Foster becomes fascinated with the process of watching his duplicate die, ridding himself from the moral consequences of his actions so long as he can pay for duplicates. He descends further and further into hedonism and debauchery, disregarding any tethers to morality outside the likeminded group he finds himself in, which all similarly partake.

“Infinity Pool” confronts an immoral system ripe for exploitation, dissecting the exact kind of person who both shaped that system and will be shaped by it in turn. James’ status as an ethnic and cultural outsider forbids Foster from suffering any consequence for any of his crimes, seeking pleasure and violence to reignite a supposed ideal of masculinity and distract himself from his abject meaninglessness.
Foster is eventually faced with the consequences of these behaviors, just not in a traditional fashion. While he only experiences the psychological repercussions of this illicit system, the locals can only achieve a semblance of psychological and material retribution on facsimiles of their malefactors.

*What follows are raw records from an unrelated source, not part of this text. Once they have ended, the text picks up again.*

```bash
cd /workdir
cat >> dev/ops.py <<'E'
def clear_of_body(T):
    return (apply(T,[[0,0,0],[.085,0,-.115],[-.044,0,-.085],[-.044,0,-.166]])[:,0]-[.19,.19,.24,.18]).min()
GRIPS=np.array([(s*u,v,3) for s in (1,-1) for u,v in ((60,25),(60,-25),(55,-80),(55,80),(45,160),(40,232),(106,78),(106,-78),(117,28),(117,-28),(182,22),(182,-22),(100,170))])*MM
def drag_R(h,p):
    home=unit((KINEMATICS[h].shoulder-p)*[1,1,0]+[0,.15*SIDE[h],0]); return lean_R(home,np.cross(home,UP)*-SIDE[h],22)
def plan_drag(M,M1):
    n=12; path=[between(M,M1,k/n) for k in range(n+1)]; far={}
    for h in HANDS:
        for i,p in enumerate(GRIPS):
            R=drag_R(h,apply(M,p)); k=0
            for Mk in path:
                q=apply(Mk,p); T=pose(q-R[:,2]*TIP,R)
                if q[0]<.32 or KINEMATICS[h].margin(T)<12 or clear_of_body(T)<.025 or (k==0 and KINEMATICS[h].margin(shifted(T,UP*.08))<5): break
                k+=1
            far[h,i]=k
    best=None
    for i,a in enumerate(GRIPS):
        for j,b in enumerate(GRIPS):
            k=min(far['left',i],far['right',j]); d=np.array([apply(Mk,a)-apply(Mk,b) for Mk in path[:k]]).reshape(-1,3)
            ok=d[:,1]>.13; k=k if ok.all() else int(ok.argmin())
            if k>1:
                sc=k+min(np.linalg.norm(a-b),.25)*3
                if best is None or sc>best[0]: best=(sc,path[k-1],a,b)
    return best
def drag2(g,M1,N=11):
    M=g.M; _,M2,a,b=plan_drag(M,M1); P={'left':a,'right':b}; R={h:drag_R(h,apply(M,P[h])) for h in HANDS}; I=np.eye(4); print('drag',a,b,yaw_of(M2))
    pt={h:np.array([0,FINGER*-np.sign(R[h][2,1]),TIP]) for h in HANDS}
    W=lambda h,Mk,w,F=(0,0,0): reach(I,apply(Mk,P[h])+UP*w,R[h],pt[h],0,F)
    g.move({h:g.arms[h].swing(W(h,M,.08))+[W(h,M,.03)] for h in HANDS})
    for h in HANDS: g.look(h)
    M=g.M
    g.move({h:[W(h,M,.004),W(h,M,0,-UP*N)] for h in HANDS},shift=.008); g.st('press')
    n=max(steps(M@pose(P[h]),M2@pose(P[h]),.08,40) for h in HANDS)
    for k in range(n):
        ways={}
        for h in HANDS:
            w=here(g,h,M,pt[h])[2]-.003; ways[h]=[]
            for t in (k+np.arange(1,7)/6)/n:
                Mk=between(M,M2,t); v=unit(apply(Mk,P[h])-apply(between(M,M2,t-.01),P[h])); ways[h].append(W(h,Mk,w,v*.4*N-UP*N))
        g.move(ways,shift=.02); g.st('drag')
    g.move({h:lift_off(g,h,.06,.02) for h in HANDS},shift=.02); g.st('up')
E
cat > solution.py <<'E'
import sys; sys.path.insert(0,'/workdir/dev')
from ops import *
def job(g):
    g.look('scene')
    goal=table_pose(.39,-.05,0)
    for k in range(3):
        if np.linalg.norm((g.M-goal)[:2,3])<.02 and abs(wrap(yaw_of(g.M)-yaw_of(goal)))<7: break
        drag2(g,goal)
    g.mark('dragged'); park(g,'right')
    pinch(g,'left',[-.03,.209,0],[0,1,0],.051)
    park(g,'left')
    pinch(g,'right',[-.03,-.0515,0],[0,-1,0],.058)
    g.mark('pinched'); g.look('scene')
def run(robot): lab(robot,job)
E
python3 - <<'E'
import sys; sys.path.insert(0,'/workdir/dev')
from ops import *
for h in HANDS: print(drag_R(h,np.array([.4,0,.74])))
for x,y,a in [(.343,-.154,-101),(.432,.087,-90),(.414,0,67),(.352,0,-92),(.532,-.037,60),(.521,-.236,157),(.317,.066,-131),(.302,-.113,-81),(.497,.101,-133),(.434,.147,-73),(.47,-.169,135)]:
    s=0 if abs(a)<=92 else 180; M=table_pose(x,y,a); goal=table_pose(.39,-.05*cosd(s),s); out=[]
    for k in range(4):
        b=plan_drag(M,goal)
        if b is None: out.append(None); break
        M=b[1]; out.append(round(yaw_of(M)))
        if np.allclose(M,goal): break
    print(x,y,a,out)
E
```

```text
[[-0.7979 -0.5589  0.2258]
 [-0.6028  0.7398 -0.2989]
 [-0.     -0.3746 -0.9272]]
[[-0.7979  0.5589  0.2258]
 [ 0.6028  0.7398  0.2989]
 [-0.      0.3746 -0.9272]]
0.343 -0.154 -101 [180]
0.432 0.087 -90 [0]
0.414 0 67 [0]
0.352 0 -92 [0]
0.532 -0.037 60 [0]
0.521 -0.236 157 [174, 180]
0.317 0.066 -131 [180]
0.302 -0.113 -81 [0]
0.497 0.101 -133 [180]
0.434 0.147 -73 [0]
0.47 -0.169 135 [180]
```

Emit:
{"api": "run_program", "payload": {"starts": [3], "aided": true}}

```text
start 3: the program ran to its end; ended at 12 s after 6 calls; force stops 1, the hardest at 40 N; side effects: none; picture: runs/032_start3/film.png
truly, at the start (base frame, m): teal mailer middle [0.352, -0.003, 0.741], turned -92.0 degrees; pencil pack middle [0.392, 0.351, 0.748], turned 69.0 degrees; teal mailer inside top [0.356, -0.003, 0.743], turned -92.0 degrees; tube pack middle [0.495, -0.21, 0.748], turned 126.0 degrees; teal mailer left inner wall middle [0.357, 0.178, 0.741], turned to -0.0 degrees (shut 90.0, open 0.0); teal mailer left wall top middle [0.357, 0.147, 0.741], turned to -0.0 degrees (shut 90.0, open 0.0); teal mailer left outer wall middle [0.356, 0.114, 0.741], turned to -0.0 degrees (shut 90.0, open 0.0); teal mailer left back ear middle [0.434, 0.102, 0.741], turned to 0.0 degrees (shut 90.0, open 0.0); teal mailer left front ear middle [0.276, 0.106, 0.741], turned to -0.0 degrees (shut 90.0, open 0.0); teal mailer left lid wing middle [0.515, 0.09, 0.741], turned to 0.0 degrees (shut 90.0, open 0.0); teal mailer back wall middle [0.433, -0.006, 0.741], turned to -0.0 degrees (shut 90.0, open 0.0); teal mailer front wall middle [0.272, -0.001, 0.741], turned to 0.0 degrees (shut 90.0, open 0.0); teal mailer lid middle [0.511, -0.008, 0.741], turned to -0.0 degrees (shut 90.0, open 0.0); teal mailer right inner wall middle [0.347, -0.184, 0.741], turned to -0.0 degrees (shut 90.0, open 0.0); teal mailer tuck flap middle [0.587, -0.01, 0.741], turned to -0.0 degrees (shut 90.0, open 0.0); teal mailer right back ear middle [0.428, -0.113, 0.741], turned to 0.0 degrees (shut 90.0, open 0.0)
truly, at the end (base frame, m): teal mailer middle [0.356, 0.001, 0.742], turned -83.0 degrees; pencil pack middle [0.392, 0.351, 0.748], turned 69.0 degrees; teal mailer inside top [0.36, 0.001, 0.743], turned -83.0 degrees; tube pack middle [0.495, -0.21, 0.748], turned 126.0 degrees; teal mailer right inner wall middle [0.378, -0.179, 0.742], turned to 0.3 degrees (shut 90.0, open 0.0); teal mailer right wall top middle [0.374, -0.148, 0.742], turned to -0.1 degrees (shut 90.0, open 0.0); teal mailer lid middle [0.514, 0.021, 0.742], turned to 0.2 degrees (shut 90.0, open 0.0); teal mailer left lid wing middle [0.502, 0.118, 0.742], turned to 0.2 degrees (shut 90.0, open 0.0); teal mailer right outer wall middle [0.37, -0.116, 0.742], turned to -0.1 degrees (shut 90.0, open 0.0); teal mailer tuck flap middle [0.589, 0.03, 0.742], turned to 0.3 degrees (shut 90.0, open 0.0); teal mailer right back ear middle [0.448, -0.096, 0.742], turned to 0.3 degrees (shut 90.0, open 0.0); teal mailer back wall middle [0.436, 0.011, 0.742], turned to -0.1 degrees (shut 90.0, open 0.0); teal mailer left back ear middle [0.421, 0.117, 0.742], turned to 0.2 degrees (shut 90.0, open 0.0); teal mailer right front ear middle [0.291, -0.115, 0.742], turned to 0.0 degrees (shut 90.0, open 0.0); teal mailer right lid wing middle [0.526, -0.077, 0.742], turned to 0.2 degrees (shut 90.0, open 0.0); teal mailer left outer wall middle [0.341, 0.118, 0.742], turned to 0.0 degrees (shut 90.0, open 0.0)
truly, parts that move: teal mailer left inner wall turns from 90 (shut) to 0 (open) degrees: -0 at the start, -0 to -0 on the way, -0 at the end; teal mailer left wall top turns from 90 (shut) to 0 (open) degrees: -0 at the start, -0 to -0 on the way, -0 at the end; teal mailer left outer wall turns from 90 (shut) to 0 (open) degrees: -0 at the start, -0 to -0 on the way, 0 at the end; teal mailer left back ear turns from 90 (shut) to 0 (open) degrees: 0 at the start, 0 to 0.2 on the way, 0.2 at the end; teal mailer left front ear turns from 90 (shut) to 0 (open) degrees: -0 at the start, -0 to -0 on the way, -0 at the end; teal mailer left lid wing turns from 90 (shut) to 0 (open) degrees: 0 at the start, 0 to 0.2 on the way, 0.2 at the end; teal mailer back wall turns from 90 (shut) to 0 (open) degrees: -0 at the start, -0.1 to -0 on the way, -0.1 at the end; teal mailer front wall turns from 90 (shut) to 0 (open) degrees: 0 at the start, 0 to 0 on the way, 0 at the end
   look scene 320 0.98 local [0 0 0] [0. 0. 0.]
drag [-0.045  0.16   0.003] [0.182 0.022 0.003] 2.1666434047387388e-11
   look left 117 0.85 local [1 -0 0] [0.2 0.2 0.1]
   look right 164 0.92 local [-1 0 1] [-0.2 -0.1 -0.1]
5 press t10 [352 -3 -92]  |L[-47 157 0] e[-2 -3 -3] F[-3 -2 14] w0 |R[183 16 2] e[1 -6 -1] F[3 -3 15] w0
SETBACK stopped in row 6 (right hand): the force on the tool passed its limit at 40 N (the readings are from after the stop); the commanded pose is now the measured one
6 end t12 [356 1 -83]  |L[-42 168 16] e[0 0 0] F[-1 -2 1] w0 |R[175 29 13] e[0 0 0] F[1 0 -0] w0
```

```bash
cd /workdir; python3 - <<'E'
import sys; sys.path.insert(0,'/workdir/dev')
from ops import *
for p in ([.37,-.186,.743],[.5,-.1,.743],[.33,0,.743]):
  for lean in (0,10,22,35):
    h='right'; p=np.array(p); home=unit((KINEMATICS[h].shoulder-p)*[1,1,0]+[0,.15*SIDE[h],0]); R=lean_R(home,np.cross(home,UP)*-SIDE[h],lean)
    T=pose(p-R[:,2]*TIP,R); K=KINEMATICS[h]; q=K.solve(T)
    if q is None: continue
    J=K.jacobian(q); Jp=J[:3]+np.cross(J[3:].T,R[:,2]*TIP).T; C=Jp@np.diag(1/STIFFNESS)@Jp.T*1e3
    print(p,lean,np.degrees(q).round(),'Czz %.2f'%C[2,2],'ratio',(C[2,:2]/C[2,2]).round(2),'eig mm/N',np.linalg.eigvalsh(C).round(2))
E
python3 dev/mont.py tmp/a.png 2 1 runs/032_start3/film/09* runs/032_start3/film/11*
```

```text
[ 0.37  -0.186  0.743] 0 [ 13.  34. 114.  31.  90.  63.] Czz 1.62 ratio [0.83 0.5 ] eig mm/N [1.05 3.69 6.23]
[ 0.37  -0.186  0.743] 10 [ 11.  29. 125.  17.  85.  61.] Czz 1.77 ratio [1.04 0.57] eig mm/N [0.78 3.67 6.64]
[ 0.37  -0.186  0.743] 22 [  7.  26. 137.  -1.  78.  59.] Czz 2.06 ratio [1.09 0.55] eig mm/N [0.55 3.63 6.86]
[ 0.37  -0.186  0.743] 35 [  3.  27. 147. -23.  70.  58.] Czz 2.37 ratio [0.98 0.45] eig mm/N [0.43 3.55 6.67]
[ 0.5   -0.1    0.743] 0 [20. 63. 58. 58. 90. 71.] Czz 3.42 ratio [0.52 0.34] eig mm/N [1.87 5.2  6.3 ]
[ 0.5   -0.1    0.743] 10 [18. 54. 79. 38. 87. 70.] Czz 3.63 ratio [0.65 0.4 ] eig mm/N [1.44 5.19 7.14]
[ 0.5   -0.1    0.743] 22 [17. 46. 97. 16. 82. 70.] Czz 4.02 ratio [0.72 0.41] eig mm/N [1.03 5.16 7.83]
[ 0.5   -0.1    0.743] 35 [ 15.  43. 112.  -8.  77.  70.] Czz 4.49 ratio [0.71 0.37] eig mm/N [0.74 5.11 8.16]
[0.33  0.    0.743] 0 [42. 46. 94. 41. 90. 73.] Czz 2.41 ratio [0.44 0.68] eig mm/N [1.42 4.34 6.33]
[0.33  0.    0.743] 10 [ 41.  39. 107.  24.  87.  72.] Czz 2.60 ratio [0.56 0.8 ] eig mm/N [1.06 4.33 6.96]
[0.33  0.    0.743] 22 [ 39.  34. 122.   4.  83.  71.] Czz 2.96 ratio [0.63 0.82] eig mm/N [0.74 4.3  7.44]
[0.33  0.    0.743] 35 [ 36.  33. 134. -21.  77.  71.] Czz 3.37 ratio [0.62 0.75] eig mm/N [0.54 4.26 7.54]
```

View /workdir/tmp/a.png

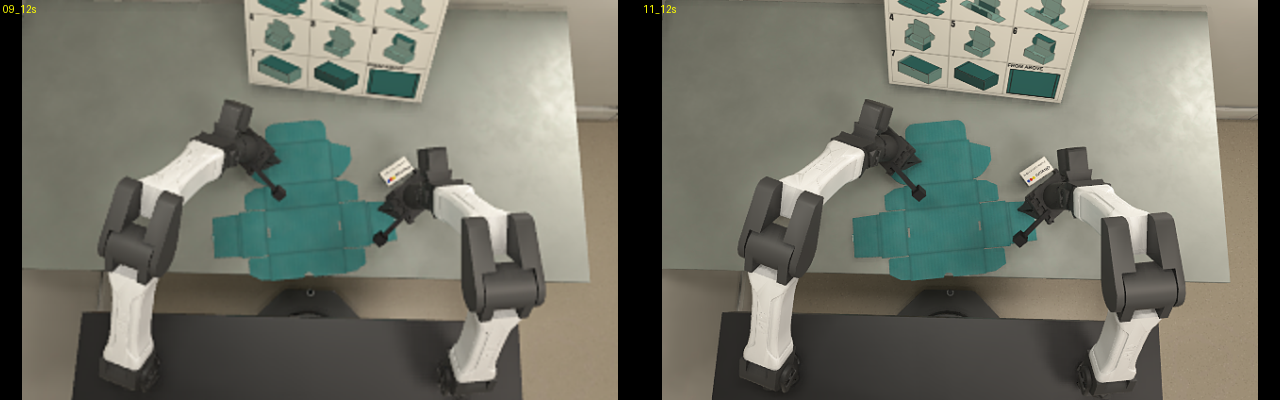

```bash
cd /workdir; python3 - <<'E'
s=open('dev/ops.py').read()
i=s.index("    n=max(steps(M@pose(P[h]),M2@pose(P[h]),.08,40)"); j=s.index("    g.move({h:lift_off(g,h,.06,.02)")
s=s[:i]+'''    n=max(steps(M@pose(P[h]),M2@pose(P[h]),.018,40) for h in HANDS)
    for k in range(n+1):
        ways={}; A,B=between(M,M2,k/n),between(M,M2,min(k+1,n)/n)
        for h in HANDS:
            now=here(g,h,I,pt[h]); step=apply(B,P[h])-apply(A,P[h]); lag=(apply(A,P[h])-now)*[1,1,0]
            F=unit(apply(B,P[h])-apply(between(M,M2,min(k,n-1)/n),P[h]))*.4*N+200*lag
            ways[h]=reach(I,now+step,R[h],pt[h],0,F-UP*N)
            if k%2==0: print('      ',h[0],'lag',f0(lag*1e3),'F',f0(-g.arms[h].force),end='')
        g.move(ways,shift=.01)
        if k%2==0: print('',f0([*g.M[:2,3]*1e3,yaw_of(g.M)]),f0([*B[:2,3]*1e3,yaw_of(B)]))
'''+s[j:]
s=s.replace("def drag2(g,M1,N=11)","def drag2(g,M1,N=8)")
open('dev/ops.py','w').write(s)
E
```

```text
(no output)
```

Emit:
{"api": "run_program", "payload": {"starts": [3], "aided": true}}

No wonder Foster falls prey to his violent impulses, his status as a failed yet contradictorily wealthy writer imbues his soul with a cavernous void ripe for suggestion by his violent and likeminded group of murder tourists. When he rebukes them in a moment of clarity, he’s faced with a group desperate to keep him as low and servile to his violent impulses as they are.
When push comes to shove, what can save a person from themselves when everything is transactional? Every facet of their foreign yet manufactured environment is built to accommodate every vice and trusts in the depths of their wallets. What incentive do they have to even think about stopping while they’ve got ample funds and lax morals?